Diya ingin menjadi orang sukses, setidaknya Diya punya cita-cita kecil yang ia harap bisa mengubah hidupnya. Cita-cita yang bagi sebagian orang mungkin tidak layak dikatakan sebagai cita-cita yang berpenghasilan.
"Aku ingin sePD dia," gumamnya, menatap profil seorang Mahasiswa Psikologi berprestasi yang berseliweran di beranda media sosialnya.
"Diy, berhasil banyak macamnya, kok, nggak selalu tentang dikenal banyak orang atau menghasilkan banyak uang," ucapnya, mengafirmasi dirinya sendiri.
Orang-orang bertanya, bagaimana bisa seorang pendiam seperti Diya bisa berhasil, relasi itu penting sedangkan Diya lemah dalam hal komunikasi.
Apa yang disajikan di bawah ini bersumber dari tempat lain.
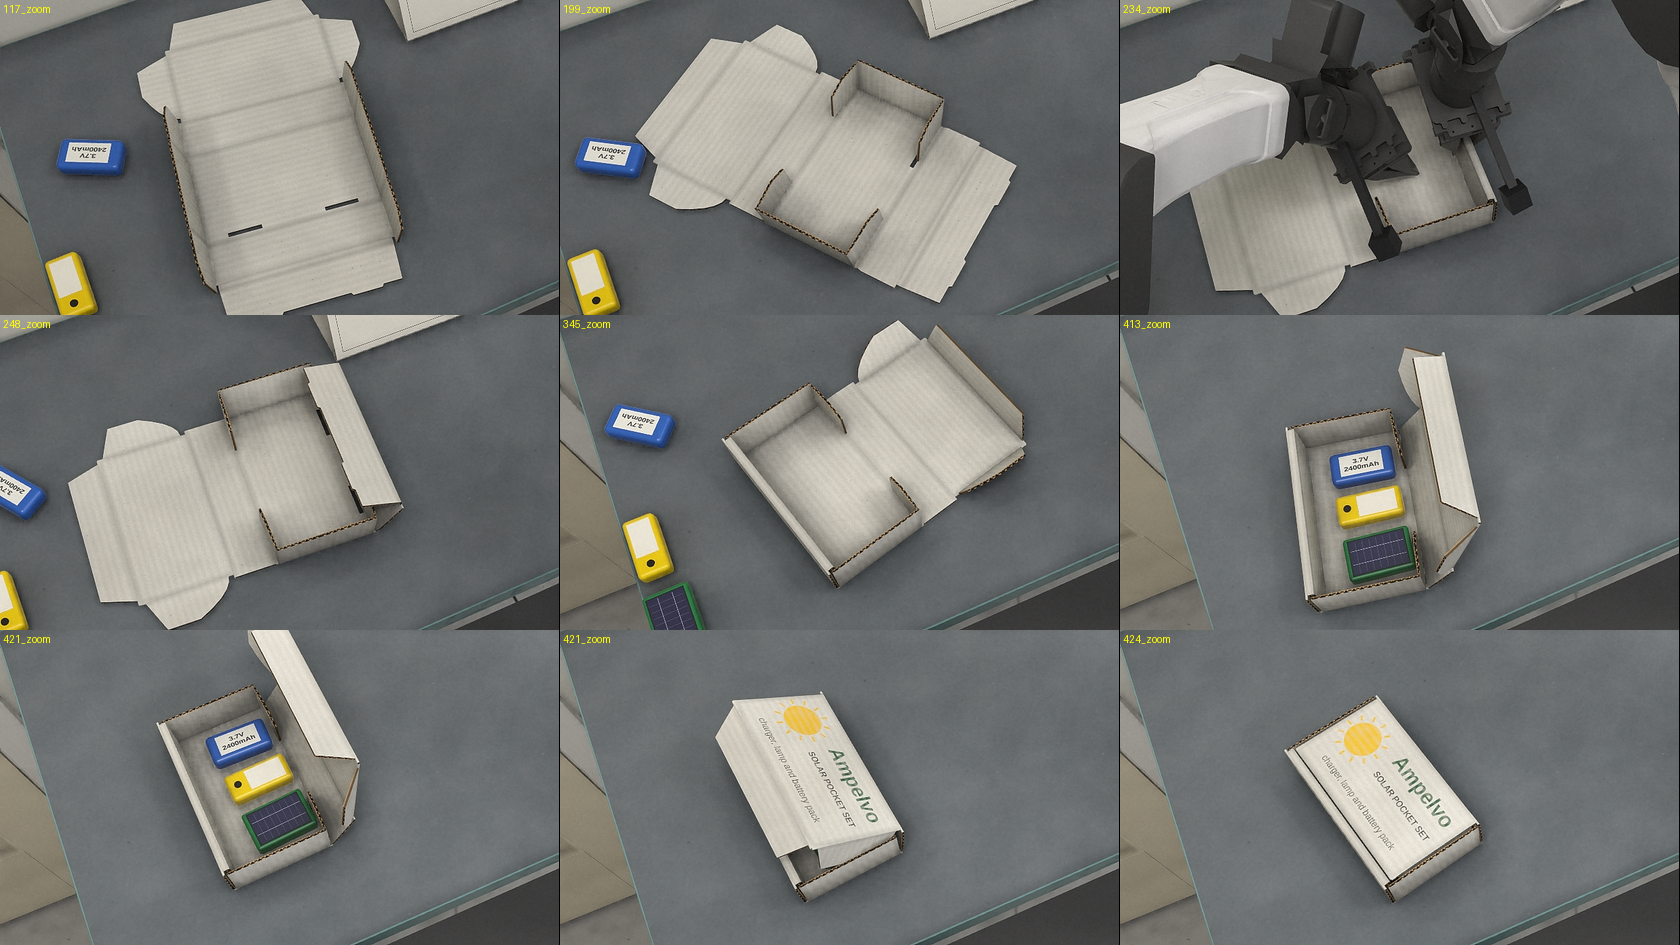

Diya memang penuh kekurangan, ia bukan dari keluarga kaya, bukan yang terpintar, bukan juga orang yang ramah. Semua yang dimilikinya lebih banyak kekurangan. Satu-satunya kelebihan yang ia syukuri, Diya masih bertahan sampai saat ini mempertahankan kewarasan.
'Guys, bisa minta tolong, nggak? Ini salah satu tulisanku, mohon kritiknya ya heheh,' tulisnya dalam grup WhatsApp yang beranggotakan 3 orang.
Beberapa menit berlalu, tidak ada respon, dan sialnya Diya selalu saja berpikir negatif tentang banyak hal.
'Yah, mungkin aku memang tidak sepenting itu, sepertinya aku salah lagi, tidak seharusnya aku melibatkan orang-orang seperti mereka, kita berteman hanya karena kita bertemu, formalitas basi' ocehnya, menarik pesan dengan kecewa.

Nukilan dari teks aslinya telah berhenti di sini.